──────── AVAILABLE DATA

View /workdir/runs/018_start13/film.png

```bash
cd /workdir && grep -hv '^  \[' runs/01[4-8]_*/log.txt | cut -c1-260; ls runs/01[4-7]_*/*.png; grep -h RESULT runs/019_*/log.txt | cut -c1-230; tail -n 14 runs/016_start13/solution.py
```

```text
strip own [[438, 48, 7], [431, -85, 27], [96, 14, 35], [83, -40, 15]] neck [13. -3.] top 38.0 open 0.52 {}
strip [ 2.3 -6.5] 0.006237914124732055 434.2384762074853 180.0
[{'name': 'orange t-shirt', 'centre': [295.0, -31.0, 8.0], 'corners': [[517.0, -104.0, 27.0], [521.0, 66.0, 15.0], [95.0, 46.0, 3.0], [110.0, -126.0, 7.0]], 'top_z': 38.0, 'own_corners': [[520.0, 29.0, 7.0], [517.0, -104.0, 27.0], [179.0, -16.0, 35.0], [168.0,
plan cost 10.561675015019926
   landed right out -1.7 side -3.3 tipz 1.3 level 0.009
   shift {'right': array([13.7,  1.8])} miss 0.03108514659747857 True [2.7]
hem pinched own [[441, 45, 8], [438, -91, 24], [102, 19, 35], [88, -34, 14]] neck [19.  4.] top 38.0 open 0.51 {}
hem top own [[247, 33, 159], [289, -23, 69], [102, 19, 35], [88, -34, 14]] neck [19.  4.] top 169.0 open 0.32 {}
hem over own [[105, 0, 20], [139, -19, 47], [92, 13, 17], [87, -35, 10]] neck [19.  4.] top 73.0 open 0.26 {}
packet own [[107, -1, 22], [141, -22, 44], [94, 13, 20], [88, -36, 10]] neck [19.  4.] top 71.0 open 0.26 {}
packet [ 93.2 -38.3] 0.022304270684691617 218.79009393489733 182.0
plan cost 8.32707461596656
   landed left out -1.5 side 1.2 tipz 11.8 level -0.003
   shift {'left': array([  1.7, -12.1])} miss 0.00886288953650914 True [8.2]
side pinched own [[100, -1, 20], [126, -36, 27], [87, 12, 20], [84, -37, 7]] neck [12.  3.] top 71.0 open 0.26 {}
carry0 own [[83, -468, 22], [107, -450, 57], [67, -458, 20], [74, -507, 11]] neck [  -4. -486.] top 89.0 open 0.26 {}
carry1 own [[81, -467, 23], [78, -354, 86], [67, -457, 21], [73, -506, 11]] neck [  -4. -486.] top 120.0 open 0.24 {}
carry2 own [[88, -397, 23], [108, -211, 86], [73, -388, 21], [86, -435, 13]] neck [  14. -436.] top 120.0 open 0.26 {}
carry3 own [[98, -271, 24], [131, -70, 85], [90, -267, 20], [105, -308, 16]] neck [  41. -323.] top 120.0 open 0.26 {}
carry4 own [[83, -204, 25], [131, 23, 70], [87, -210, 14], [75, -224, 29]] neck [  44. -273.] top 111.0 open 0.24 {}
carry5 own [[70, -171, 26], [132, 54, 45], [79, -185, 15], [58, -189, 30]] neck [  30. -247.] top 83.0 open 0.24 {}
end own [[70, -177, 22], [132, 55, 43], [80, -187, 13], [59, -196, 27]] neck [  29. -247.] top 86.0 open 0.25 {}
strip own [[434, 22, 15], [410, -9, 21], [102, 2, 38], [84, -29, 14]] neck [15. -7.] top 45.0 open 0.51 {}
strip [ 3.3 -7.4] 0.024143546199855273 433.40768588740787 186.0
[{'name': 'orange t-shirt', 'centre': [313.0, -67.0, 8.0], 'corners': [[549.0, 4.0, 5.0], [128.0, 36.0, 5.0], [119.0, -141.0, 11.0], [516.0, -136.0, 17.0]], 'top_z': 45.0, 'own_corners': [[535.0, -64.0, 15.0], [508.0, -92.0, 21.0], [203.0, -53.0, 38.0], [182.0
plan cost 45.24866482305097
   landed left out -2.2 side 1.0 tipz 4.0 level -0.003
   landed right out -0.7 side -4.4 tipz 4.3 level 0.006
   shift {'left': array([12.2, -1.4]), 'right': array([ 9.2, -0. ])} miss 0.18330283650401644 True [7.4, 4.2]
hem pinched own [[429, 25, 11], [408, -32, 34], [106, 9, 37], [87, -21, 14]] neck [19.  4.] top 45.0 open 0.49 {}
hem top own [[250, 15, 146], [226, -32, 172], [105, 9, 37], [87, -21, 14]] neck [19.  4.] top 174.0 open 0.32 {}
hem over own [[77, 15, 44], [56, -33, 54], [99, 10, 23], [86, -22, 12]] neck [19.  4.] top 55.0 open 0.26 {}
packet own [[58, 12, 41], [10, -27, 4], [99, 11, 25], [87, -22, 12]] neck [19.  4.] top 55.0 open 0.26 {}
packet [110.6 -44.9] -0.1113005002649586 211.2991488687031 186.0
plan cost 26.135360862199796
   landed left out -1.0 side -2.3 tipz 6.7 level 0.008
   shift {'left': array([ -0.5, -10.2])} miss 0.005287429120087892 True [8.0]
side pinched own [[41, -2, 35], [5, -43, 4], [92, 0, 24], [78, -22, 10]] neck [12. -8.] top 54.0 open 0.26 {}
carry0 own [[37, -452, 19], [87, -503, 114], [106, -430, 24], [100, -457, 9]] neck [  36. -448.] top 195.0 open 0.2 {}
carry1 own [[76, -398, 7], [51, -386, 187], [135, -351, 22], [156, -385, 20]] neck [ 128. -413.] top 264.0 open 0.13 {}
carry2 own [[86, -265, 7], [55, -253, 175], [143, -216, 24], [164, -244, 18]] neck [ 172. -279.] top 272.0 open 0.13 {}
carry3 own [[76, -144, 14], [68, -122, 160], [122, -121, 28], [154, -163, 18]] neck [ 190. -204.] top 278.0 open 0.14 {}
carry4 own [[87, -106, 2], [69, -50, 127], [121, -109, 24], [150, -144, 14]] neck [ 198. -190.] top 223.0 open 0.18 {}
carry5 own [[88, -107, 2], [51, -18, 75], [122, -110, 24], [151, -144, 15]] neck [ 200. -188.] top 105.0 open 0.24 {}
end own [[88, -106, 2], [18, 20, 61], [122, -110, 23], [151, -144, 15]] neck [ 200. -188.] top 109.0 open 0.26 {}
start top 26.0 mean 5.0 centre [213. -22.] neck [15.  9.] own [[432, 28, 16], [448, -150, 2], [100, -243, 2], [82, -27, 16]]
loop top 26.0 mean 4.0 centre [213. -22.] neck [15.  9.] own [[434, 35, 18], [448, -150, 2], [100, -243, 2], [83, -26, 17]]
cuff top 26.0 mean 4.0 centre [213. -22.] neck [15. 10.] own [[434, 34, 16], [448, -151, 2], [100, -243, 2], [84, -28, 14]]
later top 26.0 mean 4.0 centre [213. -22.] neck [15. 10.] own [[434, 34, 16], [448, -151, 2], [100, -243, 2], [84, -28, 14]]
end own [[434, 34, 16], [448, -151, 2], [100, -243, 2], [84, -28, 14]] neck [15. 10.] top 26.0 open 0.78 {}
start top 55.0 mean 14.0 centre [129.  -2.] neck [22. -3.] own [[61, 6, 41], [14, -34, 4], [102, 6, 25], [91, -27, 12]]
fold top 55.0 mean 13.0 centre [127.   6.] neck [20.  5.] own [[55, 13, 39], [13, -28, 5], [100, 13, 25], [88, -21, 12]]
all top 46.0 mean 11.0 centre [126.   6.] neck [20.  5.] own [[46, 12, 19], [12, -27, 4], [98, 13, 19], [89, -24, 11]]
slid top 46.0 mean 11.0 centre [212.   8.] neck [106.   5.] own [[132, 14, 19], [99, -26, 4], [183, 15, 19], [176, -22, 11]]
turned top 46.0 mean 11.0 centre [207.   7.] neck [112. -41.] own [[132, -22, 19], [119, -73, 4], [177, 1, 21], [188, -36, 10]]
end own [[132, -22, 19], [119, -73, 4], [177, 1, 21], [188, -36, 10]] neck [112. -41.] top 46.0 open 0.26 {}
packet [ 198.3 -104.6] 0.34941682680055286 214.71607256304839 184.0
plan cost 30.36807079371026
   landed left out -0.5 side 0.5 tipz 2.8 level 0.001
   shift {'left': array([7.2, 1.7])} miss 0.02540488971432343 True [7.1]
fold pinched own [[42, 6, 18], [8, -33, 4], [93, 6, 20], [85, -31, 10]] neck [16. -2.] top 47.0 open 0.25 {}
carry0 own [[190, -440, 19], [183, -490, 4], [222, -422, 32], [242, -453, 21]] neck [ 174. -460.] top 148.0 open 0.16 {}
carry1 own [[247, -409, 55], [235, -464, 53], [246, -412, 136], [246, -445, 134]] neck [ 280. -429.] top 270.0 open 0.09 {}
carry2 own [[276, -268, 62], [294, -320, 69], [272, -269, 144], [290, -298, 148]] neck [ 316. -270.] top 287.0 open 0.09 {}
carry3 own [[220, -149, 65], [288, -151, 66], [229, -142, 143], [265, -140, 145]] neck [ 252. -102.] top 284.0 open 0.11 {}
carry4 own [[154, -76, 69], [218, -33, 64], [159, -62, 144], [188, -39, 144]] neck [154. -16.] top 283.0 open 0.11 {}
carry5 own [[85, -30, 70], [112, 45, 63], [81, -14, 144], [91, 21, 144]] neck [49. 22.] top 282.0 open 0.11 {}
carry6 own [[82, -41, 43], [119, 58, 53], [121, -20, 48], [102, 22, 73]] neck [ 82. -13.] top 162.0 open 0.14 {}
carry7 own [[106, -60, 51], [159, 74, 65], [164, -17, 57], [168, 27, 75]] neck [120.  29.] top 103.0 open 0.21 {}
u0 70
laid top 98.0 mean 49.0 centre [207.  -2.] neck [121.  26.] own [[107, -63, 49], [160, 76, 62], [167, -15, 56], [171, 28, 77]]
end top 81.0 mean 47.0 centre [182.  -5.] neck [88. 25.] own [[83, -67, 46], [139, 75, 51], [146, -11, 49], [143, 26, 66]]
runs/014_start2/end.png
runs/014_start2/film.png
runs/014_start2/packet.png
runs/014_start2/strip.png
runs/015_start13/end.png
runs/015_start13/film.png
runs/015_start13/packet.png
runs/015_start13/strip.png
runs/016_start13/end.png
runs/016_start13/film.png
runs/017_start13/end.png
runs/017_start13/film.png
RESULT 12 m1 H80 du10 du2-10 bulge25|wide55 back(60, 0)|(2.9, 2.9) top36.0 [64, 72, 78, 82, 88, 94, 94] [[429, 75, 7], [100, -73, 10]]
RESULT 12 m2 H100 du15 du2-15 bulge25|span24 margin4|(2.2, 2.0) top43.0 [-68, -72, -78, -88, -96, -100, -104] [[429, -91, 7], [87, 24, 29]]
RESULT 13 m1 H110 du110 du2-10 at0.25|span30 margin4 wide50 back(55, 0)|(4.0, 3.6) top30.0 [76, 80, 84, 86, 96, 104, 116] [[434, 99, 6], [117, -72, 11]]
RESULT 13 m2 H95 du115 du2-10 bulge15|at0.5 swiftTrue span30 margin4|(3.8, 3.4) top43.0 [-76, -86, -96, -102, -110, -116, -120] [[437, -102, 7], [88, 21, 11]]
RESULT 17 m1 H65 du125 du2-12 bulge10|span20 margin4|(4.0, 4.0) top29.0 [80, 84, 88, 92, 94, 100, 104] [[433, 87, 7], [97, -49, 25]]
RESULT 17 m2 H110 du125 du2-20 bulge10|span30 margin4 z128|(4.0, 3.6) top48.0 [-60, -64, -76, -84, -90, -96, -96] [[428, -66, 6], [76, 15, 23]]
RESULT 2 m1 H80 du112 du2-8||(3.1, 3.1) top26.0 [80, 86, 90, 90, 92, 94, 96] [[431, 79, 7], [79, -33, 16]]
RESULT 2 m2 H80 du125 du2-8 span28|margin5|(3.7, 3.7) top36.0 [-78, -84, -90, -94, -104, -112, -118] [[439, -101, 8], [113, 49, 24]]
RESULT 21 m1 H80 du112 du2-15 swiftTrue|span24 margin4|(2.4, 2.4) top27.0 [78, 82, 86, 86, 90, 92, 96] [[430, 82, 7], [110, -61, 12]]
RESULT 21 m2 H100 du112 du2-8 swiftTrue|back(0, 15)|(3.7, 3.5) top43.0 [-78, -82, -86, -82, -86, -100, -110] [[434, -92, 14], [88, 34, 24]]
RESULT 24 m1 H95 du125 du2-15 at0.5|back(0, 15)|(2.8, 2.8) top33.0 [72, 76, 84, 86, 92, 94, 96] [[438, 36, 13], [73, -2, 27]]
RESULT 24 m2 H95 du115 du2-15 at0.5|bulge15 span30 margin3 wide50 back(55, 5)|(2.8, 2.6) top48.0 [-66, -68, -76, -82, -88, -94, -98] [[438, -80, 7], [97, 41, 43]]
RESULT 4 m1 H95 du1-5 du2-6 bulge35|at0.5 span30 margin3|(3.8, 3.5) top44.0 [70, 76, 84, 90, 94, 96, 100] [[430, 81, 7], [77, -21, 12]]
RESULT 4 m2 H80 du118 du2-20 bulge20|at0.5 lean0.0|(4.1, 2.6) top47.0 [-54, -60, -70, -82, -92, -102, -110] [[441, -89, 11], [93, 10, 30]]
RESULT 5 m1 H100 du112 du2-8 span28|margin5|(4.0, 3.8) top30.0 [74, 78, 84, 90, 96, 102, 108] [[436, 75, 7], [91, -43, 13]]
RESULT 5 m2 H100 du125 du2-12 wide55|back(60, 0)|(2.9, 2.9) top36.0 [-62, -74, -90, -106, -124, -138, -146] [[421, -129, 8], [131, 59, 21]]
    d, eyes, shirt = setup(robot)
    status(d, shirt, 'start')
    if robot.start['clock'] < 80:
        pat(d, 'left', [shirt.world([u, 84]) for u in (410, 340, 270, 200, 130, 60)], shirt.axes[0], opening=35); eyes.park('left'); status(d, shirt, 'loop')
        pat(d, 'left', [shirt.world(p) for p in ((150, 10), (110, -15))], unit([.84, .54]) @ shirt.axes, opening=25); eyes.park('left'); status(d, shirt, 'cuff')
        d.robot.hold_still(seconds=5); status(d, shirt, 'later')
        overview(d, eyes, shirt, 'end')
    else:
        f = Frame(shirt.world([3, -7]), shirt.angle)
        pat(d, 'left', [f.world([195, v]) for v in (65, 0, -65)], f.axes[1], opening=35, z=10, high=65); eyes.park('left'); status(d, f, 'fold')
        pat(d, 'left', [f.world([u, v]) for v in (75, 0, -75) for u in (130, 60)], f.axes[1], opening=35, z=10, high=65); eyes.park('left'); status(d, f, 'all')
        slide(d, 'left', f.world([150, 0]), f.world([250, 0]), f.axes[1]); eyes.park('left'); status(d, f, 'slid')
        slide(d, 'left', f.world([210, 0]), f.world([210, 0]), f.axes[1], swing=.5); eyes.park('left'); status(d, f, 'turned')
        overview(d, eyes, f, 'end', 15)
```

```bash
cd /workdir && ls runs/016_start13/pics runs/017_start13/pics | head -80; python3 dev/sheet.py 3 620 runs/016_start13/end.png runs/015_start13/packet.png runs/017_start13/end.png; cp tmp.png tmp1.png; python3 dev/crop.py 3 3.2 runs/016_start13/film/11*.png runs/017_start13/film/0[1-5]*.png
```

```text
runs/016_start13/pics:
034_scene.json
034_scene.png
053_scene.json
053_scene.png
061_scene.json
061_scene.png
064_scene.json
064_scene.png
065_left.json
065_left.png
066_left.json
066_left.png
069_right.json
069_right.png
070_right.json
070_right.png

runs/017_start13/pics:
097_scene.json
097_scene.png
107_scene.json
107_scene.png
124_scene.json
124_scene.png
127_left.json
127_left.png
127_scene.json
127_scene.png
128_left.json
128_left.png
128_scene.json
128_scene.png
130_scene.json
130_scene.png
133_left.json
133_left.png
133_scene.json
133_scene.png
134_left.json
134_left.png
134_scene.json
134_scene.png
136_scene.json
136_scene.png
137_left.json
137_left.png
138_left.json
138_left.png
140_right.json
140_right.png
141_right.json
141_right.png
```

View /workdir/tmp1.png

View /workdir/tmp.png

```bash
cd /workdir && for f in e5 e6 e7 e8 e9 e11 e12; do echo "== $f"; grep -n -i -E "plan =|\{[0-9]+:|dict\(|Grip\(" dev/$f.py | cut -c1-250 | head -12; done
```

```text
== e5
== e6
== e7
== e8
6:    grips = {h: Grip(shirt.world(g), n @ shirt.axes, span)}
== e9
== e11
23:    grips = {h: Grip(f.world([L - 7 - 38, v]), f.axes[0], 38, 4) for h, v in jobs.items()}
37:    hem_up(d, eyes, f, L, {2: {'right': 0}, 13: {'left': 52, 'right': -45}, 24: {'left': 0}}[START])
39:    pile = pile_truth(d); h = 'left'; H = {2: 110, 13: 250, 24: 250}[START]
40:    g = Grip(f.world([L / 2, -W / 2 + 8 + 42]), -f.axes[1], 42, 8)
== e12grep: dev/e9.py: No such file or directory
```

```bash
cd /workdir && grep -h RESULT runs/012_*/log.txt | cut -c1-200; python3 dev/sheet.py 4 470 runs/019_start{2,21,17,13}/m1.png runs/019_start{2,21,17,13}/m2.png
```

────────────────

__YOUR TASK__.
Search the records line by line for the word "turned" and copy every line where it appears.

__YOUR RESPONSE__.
turned top 46.0 mean 11.0 centre [207.   7.] neck [112. -41.] own [[132, -22, 19], [119, -73, 4], [177, 1, 21], [188, -36, 10]]
        slide(d, 'left', f.world([210, 0]), f.world([210, 0]), f.axes[1], swing=.5); eyes.park('left'); status(d, f, 'turned')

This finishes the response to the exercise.